Старенький даур ткнул пальцем в крепкий берестяной балаган. И прикрыл почти безбородое лицо ладонями, покрытыми сетью вспухших жил.
– Айда, мужики! – махнул своим людям приказной.
Дощатые двери выбили, и казаки с жадностью кинулись к внушительным ямам. Конечно, ячменя, ржи, гречихи, гороха в амбаре совсем немного осталось – накануне нового урожая так всегда. Но ежели с умеренностью подойти, то запасов зерна войску хватит на три седмицы. А то и месяц.

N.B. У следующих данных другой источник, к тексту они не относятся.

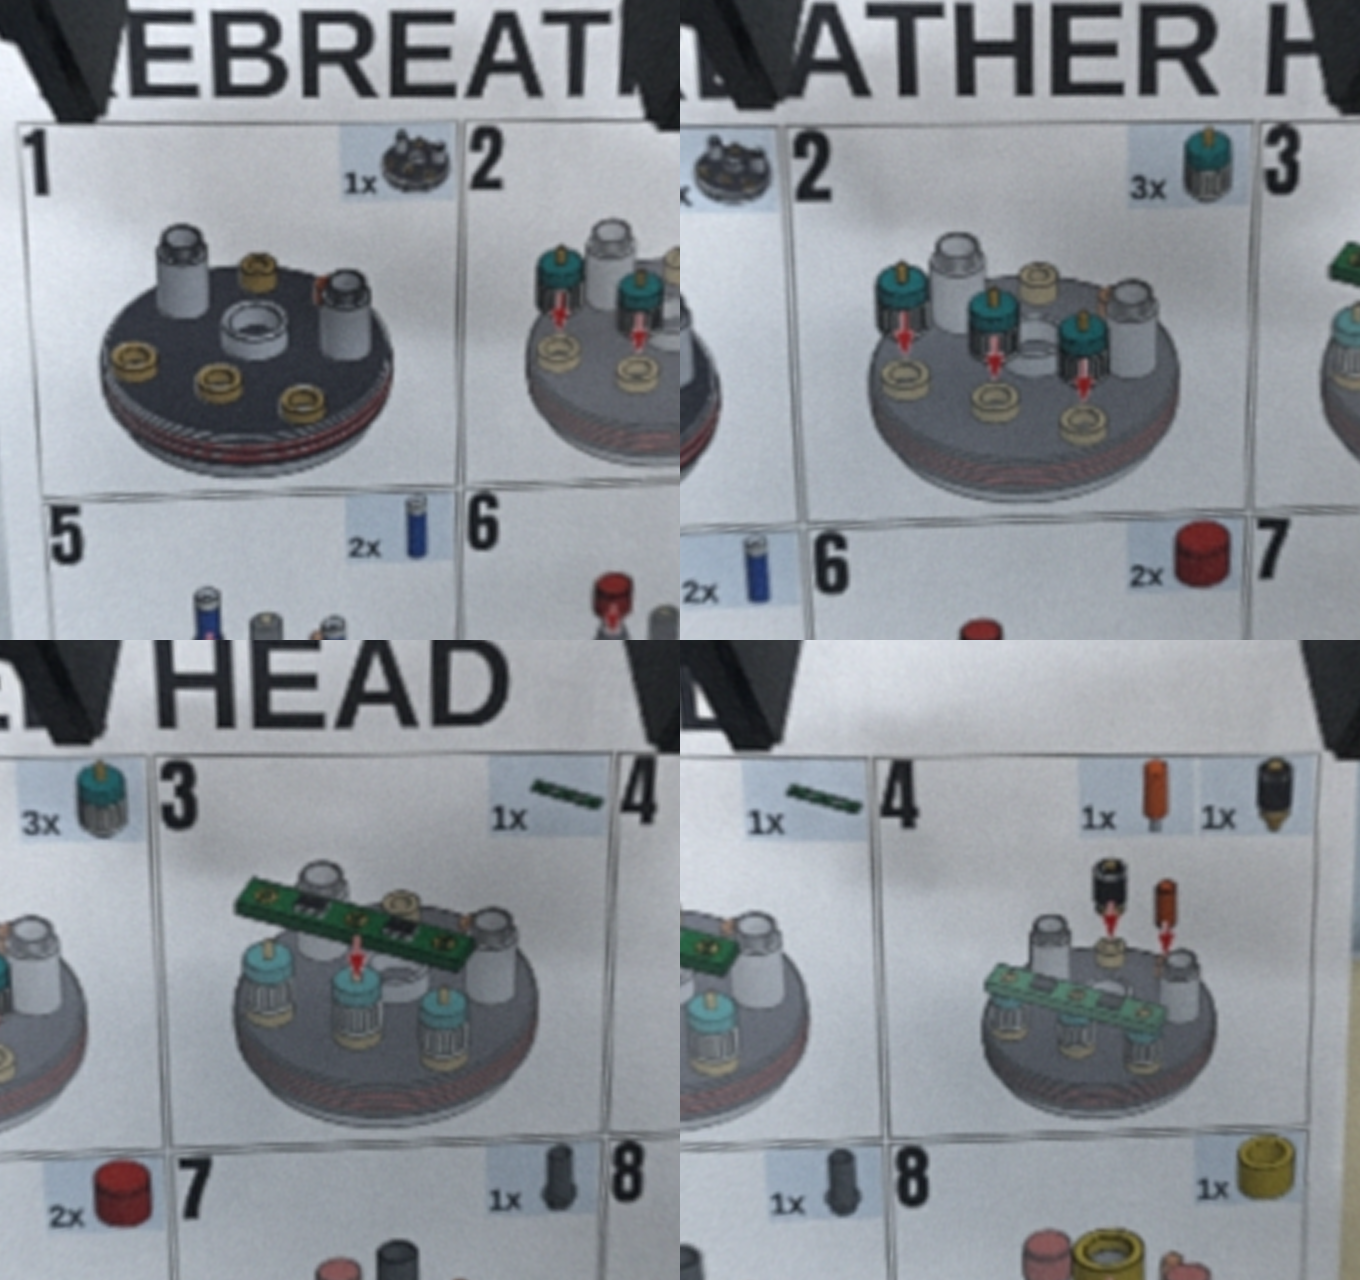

– Ай, спасибо, Кокуреюшка! – потеплел голосом Кузнец. – Хороший ты даур! Не то, что иные. Непременно скажу об том Белому Царю! Чтоб, значит, и на Москве знали, какой есть на Амур-реке лучший из князей.
Кокурей натянуто улыбался, не понимая и половины из сказанного. Он ждал только одного: когда страшные лоча выйдут, наконец, за крепостные валы.
– Хорошо у тебя, князь, да нам в путь-дорогу пора, – увидал Онуфрий думы даурца. – На прощание дай нам провожатого. Кого молодшего из семьи своей.
Кокурей, усыпленный интонациями русского предводителя, поначалу не сообразил. Но, когда смысл сказанного дошел до него, вдруг резко скинулся, снова замахал руками и закричал:
– Нет! Мой дасть аманат! Курген дасть! Нет! Все гость уходить! И ты уходи, лоча!
– А я вот в дому твоем гомон да топот слышу, старик, – нахмурился Кузнец. – Надо проверить!
– Нет! – и Кокурей заверещал что-то на своем дикарском языке. Без толмачей и перевести было некому. Но казаки и так поняли, что ничего хорошего князек-поганец не сказал: дауры вокруг вдруг забегали, принялись хвататься за дреколье, а у кого-то в руках и оружие появилось. Блеснула сталь.
Глава 8
Год 162. Приказной человек
– К бою! – зычно крикнул Васька-есаул. Конечно, русское войско городок этот раскатает по бревну, но большая часть осталась у кораблей. Внутрь вошли чуть больше сотни, разве кокурееву роду больше потребно?
Оказалось, надо. Словно, в ловушку сами лапу сунули. И даже самопалы не снарядить, не говоря уж о пушчонке.
– Ничо, – с улыбкой протянул Васька Панфилов. – В сабли возьмем нехристей!
«Ох, не надобно драки» – покачал головой Онуфрий. Резко шагнул к Кокурею, схватил его за отворот халата и дернул на себя. Да так, что с евонной головы шапка слетела, разметав пегие волосья. Нож из-за поясницы сам впорхнул в ладонь, и черно-серое железо впилось в куриную шею старика.